Ils n’ont pas eu un mot d’empathie vis-à-vis des Françaises et des Français, vis-à-vis de toutes les personnes qui résident sur le territoire français, alors qu’elles étaient confrontées à de nombreuses difficultés. Pendant la pandémie de Covid-19, il y avait tous les deux jours une prise de parole de l’exécutif. Là, rien : cette canicule n’a pas été conçue comme une crise sanitaire, comme une crise importante par le gouvernement.
Le Rassemblement national a indiqué qu’il ne voterait pas cette motion de censure, de même que le Parti socialiste. Que pourra-t-elle apporter, sachant qu’a priori elle ne devrait pas passer ?
Nous attendons que l’exécutif soit interrogé sur sa manière de gérer cette canicule : ce n’est pas possible qu’un moment caniculaire de cette ampleur et de cette intensité passe dans les affaires courantes du gouvernement. Voilà pourquoi cette motion de censure est importante : elle permet de marquer le coup et de pointer son inaction et son absence totale de discours écologiste, de discours sur le climat et sur l’aggravation des épisodes climatiques.
« Cette motion de censure permet de pointer l’absence totale de discours sur le climat et sur l’aggravation des épisodes climatiques de la part du gouvernement »
Depuis l’arrivée de Sébastien Lecornu à Matignon, il n’a envoyé que des signaux extrêmement graves, que ce soit concernant l’Ademe ou toutes les autres agences publiques indépendantes, comme Santé publique France.
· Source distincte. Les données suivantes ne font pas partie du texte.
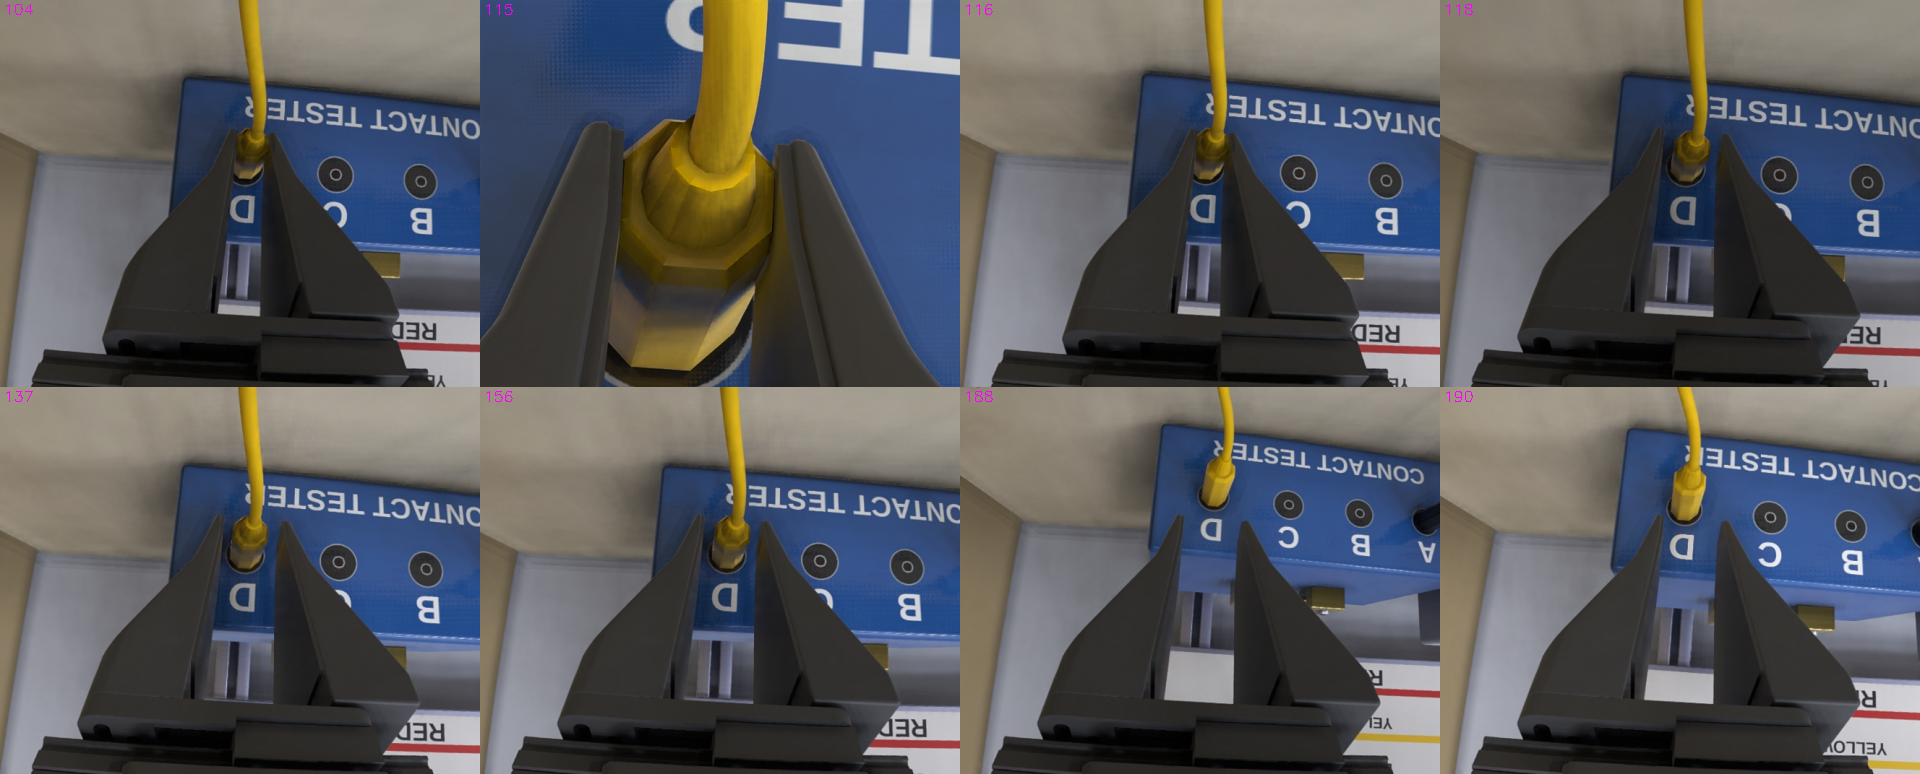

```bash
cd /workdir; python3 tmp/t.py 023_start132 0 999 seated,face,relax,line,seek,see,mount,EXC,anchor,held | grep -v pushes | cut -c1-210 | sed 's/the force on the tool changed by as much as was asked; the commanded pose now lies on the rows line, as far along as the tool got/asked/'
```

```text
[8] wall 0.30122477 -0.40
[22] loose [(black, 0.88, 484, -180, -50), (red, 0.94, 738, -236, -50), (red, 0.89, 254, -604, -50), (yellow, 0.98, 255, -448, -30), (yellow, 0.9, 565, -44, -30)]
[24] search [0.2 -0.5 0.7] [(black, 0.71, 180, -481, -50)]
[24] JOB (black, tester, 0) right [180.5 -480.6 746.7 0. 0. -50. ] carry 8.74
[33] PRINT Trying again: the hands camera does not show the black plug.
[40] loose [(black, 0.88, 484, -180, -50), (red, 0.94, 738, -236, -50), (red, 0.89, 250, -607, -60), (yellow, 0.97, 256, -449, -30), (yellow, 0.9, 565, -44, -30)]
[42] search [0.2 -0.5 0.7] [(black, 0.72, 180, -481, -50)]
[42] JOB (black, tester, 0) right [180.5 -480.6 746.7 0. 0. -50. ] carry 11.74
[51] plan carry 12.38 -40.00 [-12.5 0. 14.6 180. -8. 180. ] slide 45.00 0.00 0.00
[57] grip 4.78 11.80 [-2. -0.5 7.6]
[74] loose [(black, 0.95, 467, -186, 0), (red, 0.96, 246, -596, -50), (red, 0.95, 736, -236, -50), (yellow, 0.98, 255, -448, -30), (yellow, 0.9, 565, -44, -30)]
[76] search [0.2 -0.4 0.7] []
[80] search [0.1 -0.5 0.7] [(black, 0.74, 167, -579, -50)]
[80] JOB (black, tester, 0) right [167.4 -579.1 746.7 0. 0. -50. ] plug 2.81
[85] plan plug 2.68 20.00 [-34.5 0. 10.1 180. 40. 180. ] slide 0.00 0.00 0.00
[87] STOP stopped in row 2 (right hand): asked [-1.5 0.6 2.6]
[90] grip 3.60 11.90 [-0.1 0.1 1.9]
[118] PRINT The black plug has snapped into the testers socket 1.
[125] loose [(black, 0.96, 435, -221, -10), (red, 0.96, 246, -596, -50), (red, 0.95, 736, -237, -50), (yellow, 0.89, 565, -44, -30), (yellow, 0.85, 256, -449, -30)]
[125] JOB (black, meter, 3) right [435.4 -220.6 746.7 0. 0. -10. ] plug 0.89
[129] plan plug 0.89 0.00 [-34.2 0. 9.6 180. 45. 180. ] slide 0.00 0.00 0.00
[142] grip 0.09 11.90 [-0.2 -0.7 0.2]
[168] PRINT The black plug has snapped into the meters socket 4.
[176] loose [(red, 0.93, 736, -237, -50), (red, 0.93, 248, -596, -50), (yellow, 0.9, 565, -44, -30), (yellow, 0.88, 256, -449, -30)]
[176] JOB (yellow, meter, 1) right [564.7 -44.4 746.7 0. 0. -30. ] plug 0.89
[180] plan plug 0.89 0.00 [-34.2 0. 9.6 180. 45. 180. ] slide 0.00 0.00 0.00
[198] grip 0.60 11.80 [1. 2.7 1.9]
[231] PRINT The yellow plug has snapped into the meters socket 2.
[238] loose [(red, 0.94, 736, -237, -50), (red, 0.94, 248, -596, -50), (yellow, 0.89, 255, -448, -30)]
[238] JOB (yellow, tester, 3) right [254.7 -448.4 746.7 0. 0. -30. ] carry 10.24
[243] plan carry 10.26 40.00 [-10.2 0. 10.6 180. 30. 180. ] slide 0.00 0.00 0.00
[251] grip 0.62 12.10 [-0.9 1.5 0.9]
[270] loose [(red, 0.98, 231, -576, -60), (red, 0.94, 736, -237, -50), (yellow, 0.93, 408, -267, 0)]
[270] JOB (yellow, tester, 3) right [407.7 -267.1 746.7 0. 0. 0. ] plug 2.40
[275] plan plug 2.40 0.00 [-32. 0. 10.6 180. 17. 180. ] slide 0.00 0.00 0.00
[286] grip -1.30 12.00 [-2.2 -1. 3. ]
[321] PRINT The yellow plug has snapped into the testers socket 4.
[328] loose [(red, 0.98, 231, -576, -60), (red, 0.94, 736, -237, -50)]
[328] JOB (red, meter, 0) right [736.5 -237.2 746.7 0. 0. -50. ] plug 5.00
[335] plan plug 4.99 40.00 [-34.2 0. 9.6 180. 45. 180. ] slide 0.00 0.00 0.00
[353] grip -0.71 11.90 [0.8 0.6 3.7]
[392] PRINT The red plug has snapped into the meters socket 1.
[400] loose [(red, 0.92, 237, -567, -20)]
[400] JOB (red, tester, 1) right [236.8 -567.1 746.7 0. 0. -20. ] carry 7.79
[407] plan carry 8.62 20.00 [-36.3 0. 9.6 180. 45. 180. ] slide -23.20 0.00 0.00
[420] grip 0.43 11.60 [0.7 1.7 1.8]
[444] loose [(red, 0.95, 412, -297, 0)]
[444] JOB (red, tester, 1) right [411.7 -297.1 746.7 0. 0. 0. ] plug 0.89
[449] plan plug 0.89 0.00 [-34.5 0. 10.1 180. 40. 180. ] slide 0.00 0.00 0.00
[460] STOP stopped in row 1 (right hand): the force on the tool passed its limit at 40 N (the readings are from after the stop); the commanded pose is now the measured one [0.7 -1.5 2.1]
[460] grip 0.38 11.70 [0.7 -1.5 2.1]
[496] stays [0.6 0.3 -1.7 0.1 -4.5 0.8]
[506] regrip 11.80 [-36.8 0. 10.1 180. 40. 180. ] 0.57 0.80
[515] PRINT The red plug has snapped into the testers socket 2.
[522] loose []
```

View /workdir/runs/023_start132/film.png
Idem, le Premier ministre n’a pas eu une parole sur ce qui va se passer dans les années à venir.
Je ne veux pas que cela se perde dans l’actualité politique au milieu de trois actus et de deux matchs de foot. Nous voulons que cette question et cette absence de mobilisation de l’État soit un débat politique. Nous voulons que cette question et cette absence de mobilisation de l’État soit un débat politique.
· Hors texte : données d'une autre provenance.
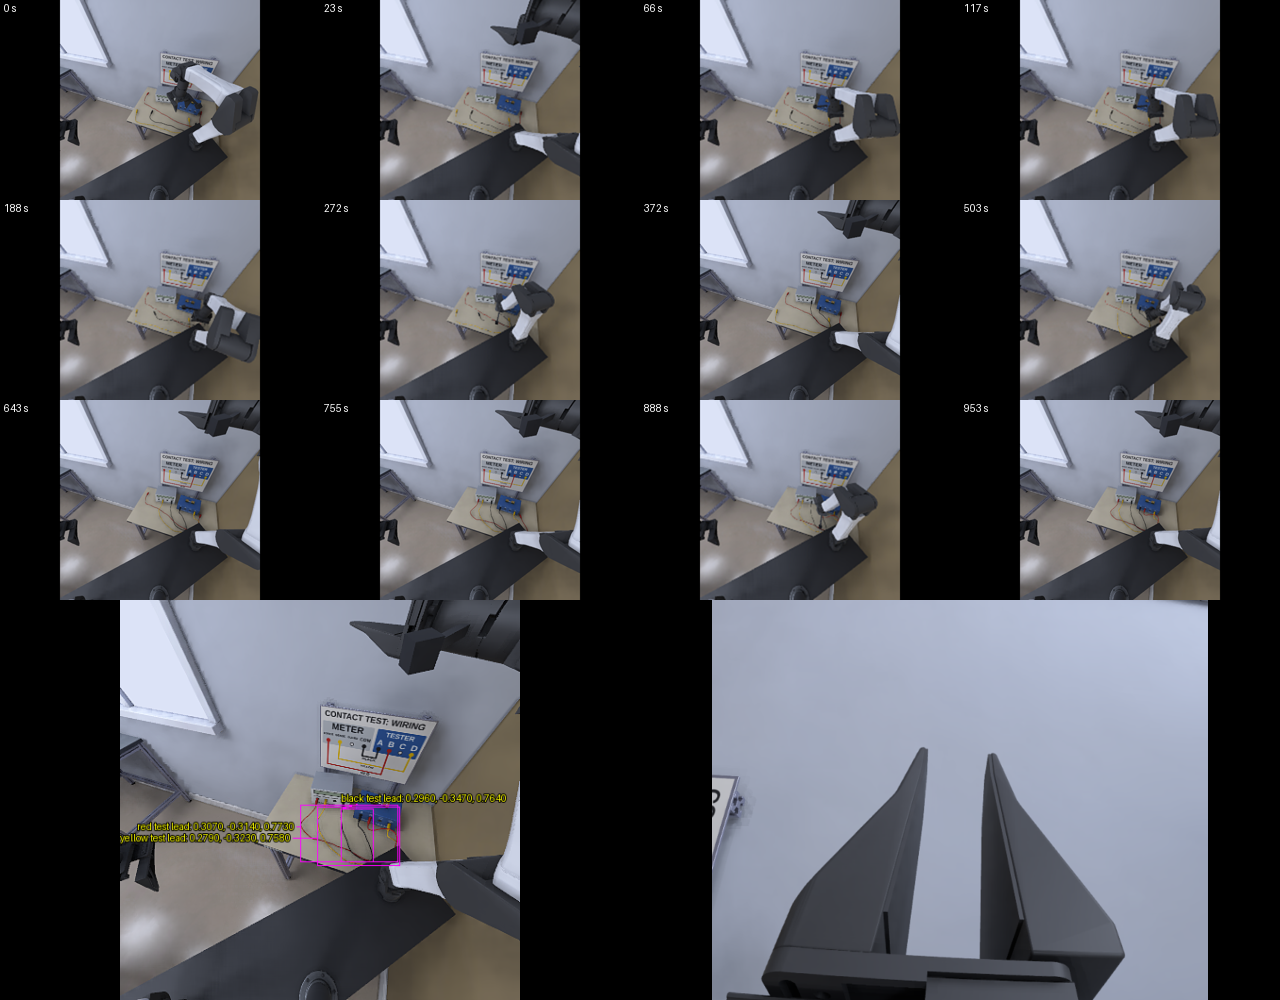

Les Écologistes réclament aussi l’ouverture d’une commission d’enquête sur l’« absence de politique d’adaptation » de l’exécutif. Qu’en attendez-vous ?
Pour moi, le problème ne relève pas que de l’adaptation. On le voit aujourd’hui avec la question de la climatisation : tout le débat se concentre uniquement sur l’adaptation, c’est-à-dire sur comment vivre dans une France à + 4 °C, à + 5 °C. Cela évacue complètement le sujet de la réduction des émissions de gaz à effet de serre, lequel est encore une fois mis au second plan.
Or, toute politique d’adaptation ne peut être qu’imparfaite si le réchauffement climatique s’emballe et si elle ne garantit pas la survie des plus faibles et, au-delà, de la survie de l’humanité. Le débat sur l’adaptation est donc un débat partiel, et la commission d’enquête devra également investiguer la question de l’atténuation de ce réchauffement car il n’y a pas d’adaptation possible dans un monde à + 4 °C. L’épisode que nous venons de vivre le montre très bien.
« Toute politique d’adaptation ne peut être qu’imparfaite si elle ne garantit pas la survie des plus faibles »
En tout cas, il faut que tous les ministres — écologie, logement, santé, éducation nationale, justice… — qui ont brillé par leur absence durant cet épisode caniculaire soient individuellement questionnés sur le fait qu’ils avaient tous quelque chose de plus important à faire à ce moment-là, alors que l’ensemble du pays était en très grande difficulté.
Au fond, aucun d’entre eux n’en a pris la mesure, car eux-mêmes n’ont pas vécu dans leur chair ce qu’est la canicule. Comment ont-ils pu laisser un pays entier dans une situation aussi compliquée sans aucun accompagnement et sans aucune politique publique ? Ils devront en répondre.